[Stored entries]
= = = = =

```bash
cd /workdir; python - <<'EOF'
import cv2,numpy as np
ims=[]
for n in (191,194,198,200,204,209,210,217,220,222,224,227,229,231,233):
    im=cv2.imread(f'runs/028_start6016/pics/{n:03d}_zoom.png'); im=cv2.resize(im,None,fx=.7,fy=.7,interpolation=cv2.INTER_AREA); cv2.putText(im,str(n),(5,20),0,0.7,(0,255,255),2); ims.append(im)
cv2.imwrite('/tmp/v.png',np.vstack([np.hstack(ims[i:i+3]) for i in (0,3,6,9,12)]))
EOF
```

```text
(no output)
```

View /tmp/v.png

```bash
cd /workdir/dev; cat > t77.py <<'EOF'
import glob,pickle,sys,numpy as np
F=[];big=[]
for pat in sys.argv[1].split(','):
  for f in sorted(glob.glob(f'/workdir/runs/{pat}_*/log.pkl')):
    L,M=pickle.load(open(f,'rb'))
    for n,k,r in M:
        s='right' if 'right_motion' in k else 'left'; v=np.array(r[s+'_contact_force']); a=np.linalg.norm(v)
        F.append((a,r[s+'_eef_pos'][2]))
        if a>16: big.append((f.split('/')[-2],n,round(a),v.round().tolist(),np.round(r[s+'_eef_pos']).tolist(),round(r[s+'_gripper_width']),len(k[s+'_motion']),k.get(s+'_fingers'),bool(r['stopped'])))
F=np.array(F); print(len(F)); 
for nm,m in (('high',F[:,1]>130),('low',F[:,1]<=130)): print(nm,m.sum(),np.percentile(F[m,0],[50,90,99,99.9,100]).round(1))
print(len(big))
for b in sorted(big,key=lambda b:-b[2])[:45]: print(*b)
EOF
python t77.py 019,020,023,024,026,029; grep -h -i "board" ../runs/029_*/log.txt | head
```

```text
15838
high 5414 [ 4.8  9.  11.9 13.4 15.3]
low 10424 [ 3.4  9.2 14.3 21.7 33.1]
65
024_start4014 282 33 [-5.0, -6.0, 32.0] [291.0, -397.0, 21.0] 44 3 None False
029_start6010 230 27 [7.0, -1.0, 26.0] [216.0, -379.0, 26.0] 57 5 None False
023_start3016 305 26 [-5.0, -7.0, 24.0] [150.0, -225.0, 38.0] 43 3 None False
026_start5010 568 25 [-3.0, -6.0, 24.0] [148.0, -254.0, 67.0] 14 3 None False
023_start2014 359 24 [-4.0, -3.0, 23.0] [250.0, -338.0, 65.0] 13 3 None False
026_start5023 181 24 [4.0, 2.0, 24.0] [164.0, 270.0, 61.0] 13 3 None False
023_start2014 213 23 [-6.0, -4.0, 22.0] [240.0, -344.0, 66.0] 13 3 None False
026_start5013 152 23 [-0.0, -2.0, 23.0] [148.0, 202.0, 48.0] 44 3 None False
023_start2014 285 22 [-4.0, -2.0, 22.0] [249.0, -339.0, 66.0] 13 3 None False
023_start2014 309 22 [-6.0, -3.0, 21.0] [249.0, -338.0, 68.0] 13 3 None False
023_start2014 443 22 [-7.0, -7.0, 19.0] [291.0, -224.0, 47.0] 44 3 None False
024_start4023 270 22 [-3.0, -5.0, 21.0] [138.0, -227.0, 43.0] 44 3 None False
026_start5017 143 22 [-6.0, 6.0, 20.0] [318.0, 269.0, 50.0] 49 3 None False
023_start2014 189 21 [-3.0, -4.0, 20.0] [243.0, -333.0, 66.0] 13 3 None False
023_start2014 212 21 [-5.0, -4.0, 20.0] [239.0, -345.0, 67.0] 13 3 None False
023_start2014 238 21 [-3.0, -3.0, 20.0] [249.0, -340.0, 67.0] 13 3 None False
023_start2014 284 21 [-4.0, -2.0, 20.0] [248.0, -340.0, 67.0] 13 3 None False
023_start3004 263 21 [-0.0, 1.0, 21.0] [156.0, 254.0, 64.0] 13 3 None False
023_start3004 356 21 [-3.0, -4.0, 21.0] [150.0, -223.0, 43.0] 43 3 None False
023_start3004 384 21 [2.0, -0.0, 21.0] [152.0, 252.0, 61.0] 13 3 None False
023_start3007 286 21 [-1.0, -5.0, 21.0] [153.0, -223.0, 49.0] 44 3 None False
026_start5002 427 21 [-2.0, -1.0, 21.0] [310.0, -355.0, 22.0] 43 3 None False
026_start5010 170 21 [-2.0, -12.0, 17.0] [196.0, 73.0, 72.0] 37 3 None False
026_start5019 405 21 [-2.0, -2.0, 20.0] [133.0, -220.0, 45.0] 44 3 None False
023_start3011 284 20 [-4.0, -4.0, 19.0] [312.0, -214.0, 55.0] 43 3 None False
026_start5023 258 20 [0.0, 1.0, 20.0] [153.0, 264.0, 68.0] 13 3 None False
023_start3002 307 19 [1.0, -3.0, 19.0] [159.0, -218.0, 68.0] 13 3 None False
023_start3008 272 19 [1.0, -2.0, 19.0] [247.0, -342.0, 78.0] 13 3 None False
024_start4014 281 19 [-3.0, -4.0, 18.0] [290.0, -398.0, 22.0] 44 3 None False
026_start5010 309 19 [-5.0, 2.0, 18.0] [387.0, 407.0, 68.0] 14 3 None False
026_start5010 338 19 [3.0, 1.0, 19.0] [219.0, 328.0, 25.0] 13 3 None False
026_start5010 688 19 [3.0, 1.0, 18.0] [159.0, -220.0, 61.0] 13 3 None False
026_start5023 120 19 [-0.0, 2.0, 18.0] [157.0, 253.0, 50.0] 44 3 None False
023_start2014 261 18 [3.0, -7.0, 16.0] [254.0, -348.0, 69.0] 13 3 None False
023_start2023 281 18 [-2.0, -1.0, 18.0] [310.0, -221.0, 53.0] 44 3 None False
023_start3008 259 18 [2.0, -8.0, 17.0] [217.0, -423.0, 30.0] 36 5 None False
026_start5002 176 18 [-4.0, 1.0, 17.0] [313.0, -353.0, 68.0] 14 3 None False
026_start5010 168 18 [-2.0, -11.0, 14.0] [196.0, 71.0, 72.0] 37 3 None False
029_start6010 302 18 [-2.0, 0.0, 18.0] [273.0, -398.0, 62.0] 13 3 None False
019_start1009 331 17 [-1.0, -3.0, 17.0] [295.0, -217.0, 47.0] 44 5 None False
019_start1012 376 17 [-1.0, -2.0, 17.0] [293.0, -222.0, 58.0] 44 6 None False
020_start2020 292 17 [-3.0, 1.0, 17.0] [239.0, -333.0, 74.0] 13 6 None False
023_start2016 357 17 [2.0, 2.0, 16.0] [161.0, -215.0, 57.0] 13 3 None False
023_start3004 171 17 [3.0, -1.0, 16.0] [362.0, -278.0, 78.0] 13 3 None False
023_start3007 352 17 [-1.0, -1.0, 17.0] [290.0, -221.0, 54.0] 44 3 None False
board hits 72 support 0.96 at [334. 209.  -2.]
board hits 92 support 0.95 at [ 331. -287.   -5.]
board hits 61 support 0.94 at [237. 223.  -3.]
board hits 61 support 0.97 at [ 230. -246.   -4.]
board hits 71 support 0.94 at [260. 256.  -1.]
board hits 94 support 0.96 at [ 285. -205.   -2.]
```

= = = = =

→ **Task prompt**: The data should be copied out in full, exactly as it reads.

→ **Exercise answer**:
```bash
cd /workdir; python - <<'EOF'
import cv2,numpy as np
ims=[]
for n in (191,194,198,200,204,209,210,217,220,222,224,227,229,231,233):
    im=cv2.imread(f'runs/028_start6016/pics/{n:03d}_zoom.png'); im=cv2.resize(im,None,fx=.7,fy=.7,interpolation=cv2.INTER_AREA); cv2.putText(im,str(n),(5,20),0,0.7,(0,255,255),2); ims.append(im)
cv2.imwrite('/tmp/v.png',np.vstack([np.hstack(ims[i:i+3]) for i in (0,3,6,9,12)]))
EOF
```

```text
(no output)
```

View /tmp/v.png

```bash
cd /workdir/dev; cat > t77.py <<'EOF'
import glob,pickle,sys,numpy as np
F=[];big=[]
for pat in sys.argv[1].split(','):
  for f in sorted(glob.glob(f'/workdir/runs/{pat}_*/log.pkl')):
    L,M=pickle.load(open(f,'rb'))
    for n,k,r in M:
        s='right' if 'right_motion' in k else 'left'; v=np.array(r[s+'_contact_force']); a=np.linalg.norm(v)
        F.append((a,r[s+'_eef_pos'][2]))
        if a>16: big.append((f.split('/')[-2],n,round(a),v.round().tolist(),np.round(r[s+'_eef_pos']).tolist(),round(r[s+'_gripper_width']),len(k[s+'_motion']),k.get(s+'_fingers'),bool(r['stopped'])))
F=np.array(F); print(len(F)); 
for nm,m in (('high',F[:,1]>130),('low',F[:,1]<=130)): print(nm,m.sum(),np.percentile(F[m,0],[50,90,99,99.9,100]).round(1))
print(len(big))
for b in sorted(big,key=lambda b:-b[2])[:45]: print(*b)
EOF
python t77.py 019,020,023,024,026,029; grep -h -i "board" ../runs/029_*/log.txt | head
```

```text
15838
high 5414 [ 4.8  9.  11.9 13.4 15.3]
low 10424 [ 3.4  9.2 14.3 21.7 33.1]
65
024_start4014 282 33 [-5.0, -6.0, 32.0] [291.0, -397.0, 21.0] 44 3 None False
029_start6010 230 27 [7.0, -1.0, 26.0] [216.0, -379.0, 26.0] 57 5 None False
023_start3016 305 26 [-5.0, -7.0, 24.0] [150.0, -225.0, 38.0] 43 3 None False
026_start5010 568 25 [-3.0, -6.0, 24.0] [148.0, -254.0, 67.0] 14 3 None False
023_start2014 359 24 [-4.0, -3.0, 23.0] [250.0, -338.0, 65.0] 13 3 None False
026_start5023 181 24 [4.0, 2.0, 24.0] [164.0, 270.0, 61.0] 13 3 None False
023_start2014 213 23 [-6.0, -4.0, 22.0] [240.0, -344.0, 66.0] 13 3 None False
026_start5013 152 23 [-0.0, -2.0, 23.0] [148.0, 202.0, 48.0] 44 3 None False
023_start2014 285 22 [-4.0, -2.0, 22.0] [249.0, -339.0, 66.0] 13 3 None False
023_start2014 309 22 [-6.0, -3.0, 21.0] [249.0, -338.0, 68.0] 13 3 None False
023_start2014 443 22 [-7.0, -7.0, 19.0] [291.0, -224.0, 47.0] 44 3 None False
024_start4023 270 22 [-3.0, -5.0, 21.0] [138.0, -227.0, 43.0] 44 3 None False
026_start5017 143 22 [-6.0, 6.0, 20.0] [318.0, 269.0, 50.0] 49 3 None False
023_start2014 189 21 [-3.0, -4.0, 20.0] [243.0, -333.0, 66.0] 13 3 None False
023_start2014 212 21 [-5.0, -4.0, 20.0] [239.0, -345.0, 67.0] 13 3 None False
023_start2014 238 21 [-3.0, -3.0, 20.0] [249.0, -340.0, 67.0] 13 3 None False
023_start2014 284 21 [-4.0, -2.0, 20.0] [248.0, -340.0, 67.0] 13 3 None False
023_start3004 263 21 [-0.0, 1.0, 21.0] [156.0, 254.0, 64.0] 13 3 None False
023_start3004 356 21 [-3.0, -4.0, 21.0] [150.0, -223.0, 43.0] 43 3 None False
023_start3004 384 21 [2.0, -0.0, 21.0] [152.0, 252.0, 61.0] 13 3 None False
023_start3007 286 21 [-1.0, -5.0, 21.0] [153.0, -223.0, 49.0] 44 3 None False
026_start5002 427 21 [-2.0, -1.0, 21.0] [310.0, -355.0, 22.0] 43 3 None False
026_start5010 170 21 [-2.0, -12.0, 17.0] [196.0, 73.0, 72.0] 37 3 None False
026_start5019 405 21 [-2.0, -2.0, 20.0] [133.0, -220.0, 45.0] 44 3 None False
023_start3011 284 20 [-4.0, -4.0, 19.0] [312.0, -214.0, 55.0] 43 3 None False
026_start5023 258 20 [0.0, 1.0, 20.0] [153.0, 264.0, 68.0] 13 3 None False
023_start3002 307 19 [1.0, -3.0, 19.0] [159.0, -218.0, 68.0] 13 3 None False
023_start3008 272 19 [1.0, -2.0, 19.0] [247.0, -342.0, 78.0] 13 3 None False
024_start4014 281 19 [-3.0, -4.0, 18.0] [290.0, -398.0, 22.0] 44 3 None False
026_start5010 309 19 [-5.0, 2.0, 18.0] [387.0, 407.0, 68.0] 14 3 None False
026_start5010 338 19 [3.0, 1.0, 19.0] [219.0, 328.0, 25.0] 13 3 None False
026_start5010 688 19 [3.0, 1.0, 18.0] [159.0, -220.0, 61.0] 13 3 None False
026_start5023 120 19 [-0.0, 2.0, 18.0] [157.0, 253.0, 50.0] 44 3 None False
023_start2014 261 18 [3.0, -7.0, 16.0] [254.0, -348.0, 69.0] 13 3 None False
023_start2023 281 18 [-2.0, -1.0, 18.0] [310.0, -221.0, 53.0] 44 3 None False
023_start3008 259 18 [2.0, -8.0, 17.0] [217.0, -423.0, 30.0] 36 5 None False
026_start5002 176 18 [-4.0, 1.0, 17.0] [313.0, -353.0, 68.0] 14 3 None False
026_start5010 168 18 [-2.0, -11.0, 14.0] [196.0, 71.0, 72.0] 37 3 None False
029_start6010 302 18 [-2.0, 0.0, 18.0] [273.0, -398.0, 62.0] 13 3 None False
019_start1009 331 17 [-1.0, -3.0, 17.0] [295.0, -217.0, 47.0] 44 5 None False
019_start1012 376 17 [-1.0, -2.0, 17.0] [293.0, -222.0, 58.0] 44 6 None False
020_start2020 292 17 [-3.0, 1.0, 17.0] [239.0, -333.0, 74.0] 13 6 None False
023_start2016 357 17 [2.0, 2.0, 16.0] [161.0, -215.0, 57.0] 13 3 None False
023_start3004 171 17 [3.0, -1.0, 16.0] [362.0, -278.0, 78.0] 13 3 None False
023_start3007 352 17 [-1.0, -1.0, 17.0] [290.0, -221.0, 54.0] 44 3 None False
board hits 72 support 0.96 at [334. 209.  -2.]
board hits 92 support 0.95 at [ 331. -287.   -5.]
board hits 61 support 0.94 at [237. 223.  -3.]
board hits 61 support 0.97 at [ 230. -246.   -4.]
board hits 71 support 0.94 at [260. 256.  -1.]
board hits 94 support 0.96 at [ 285. -205.   -2.]
```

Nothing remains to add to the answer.